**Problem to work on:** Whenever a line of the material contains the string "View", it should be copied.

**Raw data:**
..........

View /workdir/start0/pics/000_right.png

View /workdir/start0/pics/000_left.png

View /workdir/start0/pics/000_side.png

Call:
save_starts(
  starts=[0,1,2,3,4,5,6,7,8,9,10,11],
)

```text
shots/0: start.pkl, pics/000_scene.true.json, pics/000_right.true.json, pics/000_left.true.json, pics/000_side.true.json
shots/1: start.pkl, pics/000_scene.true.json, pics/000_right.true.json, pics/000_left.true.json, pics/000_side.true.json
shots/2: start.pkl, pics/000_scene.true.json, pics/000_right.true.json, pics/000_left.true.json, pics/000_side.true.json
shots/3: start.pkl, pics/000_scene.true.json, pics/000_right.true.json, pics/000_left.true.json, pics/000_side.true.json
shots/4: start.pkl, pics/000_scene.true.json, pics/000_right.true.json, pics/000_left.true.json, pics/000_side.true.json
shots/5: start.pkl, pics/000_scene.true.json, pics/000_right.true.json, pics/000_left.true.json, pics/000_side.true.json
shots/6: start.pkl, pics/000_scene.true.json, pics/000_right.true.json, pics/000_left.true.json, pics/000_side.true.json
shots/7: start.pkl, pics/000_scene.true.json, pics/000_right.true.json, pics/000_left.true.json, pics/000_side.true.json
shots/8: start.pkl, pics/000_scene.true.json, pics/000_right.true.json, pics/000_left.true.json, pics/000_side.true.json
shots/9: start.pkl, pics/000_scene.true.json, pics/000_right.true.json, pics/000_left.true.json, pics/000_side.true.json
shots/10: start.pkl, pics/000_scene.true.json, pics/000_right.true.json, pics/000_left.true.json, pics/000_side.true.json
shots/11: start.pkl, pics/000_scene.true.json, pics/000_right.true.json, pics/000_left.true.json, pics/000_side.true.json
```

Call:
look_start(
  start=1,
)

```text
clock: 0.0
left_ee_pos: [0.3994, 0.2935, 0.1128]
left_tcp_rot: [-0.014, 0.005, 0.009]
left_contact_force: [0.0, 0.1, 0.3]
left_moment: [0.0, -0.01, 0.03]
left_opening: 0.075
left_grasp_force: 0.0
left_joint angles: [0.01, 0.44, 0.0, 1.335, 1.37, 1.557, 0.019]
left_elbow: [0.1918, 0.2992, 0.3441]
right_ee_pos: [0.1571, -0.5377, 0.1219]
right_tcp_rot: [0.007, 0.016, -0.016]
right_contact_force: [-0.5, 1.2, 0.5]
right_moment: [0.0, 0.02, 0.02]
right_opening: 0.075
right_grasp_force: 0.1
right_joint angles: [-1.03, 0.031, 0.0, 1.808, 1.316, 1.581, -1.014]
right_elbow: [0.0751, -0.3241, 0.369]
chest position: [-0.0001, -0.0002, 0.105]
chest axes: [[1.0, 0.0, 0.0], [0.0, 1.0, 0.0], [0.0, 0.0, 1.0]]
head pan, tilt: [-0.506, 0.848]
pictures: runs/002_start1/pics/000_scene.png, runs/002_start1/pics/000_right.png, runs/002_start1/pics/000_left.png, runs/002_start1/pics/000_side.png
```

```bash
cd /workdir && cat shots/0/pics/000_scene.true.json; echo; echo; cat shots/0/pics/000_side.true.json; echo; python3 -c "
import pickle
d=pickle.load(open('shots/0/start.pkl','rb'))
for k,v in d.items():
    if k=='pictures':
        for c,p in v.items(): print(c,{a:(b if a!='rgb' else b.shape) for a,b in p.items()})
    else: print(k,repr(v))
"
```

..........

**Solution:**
View /workdir/start0/pics/000_right.png
View /workdir/start0/pics/000_left.png
View /workdir/start0/pics/000_side.png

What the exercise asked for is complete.